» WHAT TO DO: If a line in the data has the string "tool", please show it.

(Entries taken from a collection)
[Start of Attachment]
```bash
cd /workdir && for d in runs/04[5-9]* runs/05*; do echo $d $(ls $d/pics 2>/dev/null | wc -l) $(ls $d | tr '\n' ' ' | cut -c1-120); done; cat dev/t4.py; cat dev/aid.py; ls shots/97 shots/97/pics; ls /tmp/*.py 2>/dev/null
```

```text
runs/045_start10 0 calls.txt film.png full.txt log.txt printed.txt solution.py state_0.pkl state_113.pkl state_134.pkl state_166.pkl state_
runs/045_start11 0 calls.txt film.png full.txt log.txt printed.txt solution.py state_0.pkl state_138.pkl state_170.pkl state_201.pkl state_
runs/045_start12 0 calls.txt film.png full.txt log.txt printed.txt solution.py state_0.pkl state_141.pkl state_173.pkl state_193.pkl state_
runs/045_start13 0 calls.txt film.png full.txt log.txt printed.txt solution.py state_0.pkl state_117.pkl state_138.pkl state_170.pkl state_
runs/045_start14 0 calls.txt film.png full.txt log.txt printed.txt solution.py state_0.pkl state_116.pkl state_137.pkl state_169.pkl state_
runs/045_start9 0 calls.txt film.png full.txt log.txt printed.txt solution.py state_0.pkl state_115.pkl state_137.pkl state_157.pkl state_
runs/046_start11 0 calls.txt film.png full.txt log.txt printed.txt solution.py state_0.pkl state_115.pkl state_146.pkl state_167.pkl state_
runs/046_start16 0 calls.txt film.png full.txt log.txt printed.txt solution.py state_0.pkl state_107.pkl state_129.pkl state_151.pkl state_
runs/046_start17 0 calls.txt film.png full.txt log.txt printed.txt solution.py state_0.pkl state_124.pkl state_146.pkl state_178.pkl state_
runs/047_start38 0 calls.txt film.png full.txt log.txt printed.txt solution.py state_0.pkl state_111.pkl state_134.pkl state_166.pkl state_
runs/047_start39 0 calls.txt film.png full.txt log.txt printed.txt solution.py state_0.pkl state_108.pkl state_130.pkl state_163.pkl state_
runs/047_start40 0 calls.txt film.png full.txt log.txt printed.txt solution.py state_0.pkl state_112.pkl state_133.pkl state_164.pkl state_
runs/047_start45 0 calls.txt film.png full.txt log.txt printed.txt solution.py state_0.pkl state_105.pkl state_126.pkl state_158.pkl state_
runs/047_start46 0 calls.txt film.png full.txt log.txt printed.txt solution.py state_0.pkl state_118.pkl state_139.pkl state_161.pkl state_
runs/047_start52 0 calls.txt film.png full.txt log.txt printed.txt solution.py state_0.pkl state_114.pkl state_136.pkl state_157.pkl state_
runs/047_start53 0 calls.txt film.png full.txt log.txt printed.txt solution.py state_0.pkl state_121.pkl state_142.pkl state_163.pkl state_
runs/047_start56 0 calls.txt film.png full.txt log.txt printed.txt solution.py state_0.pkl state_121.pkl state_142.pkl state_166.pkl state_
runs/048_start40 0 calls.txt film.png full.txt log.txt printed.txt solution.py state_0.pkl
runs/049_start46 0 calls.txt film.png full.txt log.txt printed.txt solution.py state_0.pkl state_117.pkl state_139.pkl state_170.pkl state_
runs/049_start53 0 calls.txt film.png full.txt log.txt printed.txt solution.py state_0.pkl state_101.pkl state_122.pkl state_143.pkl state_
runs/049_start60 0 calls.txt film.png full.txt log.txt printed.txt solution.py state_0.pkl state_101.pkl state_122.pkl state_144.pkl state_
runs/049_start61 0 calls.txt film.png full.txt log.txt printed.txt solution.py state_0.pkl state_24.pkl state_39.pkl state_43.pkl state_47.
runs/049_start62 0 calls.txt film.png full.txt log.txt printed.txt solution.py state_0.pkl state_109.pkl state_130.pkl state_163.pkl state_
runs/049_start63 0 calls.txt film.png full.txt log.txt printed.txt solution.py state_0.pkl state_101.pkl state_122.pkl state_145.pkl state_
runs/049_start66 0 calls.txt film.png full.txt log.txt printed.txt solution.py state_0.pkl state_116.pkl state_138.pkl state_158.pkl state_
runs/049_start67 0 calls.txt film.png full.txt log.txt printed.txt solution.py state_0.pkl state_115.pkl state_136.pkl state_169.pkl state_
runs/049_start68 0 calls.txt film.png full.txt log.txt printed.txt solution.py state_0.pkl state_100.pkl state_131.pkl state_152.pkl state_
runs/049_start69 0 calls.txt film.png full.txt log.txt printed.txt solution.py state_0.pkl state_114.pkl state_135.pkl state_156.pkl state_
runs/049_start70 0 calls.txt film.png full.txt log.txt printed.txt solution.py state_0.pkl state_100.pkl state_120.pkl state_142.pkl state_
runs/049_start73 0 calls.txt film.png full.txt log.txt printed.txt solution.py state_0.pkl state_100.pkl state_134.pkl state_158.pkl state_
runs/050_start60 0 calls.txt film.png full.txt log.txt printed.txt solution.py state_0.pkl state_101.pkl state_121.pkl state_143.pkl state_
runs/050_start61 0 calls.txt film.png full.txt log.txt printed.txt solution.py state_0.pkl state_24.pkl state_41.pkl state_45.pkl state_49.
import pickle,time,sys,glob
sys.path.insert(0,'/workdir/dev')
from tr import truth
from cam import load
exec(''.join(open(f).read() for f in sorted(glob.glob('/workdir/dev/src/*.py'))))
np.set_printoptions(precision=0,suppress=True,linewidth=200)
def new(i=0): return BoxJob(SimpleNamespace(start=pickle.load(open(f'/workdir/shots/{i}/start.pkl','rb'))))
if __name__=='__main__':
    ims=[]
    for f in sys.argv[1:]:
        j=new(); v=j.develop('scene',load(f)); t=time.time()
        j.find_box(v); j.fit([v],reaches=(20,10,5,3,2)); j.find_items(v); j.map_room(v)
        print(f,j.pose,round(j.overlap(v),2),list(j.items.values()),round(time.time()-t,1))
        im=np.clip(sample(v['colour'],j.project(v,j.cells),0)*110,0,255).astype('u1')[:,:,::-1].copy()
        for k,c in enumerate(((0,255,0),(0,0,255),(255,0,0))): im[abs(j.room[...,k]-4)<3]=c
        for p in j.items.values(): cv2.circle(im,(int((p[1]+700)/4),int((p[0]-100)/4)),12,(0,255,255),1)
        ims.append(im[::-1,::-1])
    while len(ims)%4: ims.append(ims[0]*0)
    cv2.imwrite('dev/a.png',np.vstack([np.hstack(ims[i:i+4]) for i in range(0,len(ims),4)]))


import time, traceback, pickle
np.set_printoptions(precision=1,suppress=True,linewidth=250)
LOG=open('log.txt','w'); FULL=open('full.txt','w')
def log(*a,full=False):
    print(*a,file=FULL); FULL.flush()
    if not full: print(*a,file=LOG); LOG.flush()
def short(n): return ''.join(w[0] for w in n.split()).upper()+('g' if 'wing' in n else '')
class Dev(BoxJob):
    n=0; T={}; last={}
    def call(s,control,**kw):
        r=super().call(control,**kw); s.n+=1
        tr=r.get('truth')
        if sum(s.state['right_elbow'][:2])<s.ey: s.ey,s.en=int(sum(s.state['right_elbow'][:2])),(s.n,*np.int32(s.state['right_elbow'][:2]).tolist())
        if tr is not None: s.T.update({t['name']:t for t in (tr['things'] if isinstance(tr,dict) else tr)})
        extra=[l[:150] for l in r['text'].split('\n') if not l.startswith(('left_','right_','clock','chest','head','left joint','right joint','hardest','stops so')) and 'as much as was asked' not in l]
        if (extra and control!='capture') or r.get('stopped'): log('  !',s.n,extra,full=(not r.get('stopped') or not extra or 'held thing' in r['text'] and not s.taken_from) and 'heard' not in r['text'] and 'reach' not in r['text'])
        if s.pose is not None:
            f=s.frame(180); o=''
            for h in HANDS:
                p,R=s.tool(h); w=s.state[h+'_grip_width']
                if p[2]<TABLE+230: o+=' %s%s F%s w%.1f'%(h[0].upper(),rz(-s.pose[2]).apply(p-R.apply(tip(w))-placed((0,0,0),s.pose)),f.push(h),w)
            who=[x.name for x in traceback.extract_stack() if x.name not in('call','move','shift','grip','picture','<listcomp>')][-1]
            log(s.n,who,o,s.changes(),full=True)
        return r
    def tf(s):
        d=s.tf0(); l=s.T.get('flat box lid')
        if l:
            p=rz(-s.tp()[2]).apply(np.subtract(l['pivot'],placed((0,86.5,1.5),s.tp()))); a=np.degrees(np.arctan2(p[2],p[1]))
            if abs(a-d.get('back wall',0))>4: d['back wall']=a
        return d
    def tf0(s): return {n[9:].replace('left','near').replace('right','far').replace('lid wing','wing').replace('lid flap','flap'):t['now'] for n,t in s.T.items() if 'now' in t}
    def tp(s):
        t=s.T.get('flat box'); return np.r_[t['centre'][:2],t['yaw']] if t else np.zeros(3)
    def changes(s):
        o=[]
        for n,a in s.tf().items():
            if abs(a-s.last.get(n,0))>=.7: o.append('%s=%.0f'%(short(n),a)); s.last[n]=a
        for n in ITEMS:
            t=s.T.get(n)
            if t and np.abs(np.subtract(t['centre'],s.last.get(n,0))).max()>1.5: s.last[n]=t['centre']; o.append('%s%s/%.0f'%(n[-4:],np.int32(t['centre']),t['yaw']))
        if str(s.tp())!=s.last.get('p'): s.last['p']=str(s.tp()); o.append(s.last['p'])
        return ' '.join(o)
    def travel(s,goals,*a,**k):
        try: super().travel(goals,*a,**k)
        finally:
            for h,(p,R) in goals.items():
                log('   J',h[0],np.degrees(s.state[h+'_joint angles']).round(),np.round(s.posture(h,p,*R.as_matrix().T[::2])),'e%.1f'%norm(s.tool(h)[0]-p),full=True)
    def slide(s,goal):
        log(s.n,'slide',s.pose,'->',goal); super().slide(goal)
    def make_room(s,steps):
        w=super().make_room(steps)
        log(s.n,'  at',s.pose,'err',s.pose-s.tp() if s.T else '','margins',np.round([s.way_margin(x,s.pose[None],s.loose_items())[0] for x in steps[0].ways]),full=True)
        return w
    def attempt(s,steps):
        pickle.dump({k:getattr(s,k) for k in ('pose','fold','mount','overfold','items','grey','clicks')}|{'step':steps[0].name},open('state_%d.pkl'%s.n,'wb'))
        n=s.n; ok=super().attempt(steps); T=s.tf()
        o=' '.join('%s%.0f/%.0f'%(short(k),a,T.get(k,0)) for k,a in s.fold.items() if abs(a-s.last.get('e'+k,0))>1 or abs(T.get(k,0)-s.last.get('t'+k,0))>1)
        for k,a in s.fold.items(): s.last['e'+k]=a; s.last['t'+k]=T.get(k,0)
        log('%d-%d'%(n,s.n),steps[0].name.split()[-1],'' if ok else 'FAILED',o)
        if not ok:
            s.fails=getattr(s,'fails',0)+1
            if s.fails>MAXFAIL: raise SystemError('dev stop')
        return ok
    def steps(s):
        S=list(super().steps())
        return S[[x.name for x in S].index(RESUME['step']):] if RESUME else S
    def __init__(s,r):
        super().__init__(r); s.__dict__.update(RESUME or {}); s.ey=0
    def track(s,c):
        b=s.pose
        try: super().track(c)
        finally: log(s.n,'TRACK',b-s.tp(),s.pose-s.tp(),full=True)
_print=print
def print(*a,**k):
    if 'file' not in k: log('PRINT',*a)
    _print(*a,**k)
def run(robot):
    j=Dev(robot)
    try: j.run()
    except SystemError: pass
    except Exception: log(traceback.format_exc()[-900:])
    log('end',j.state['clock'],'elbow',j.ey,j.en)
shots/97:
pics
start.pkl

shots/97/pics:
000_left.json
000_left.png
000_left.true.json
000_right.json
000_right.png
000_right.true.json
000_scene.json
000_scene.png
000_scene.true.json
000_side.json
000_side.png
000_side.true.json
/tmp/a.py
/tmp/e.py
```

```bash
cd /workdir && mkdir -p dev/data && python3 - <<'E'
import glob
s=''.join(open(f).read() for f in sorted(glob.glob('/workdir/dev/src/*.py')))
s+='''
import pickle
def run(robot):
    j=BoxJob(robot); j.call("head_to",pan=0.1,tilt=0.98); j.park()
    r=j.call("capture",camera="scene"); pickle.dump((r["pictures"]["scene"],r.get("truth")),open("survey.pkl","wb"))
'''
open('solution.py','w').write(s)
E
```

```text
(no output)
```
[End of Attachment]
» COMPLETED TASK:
                p,R=s.tool(h); w=s.state[h+'_grip_width']
                log('   J',h[0],np.degrees(s.state[h+'_joint angles']).round(),np.round(s.posture(h,p,*R.as_matrix().T[::2])),'e%.1f'%norm(s.tool(h)[0]-p),full=True)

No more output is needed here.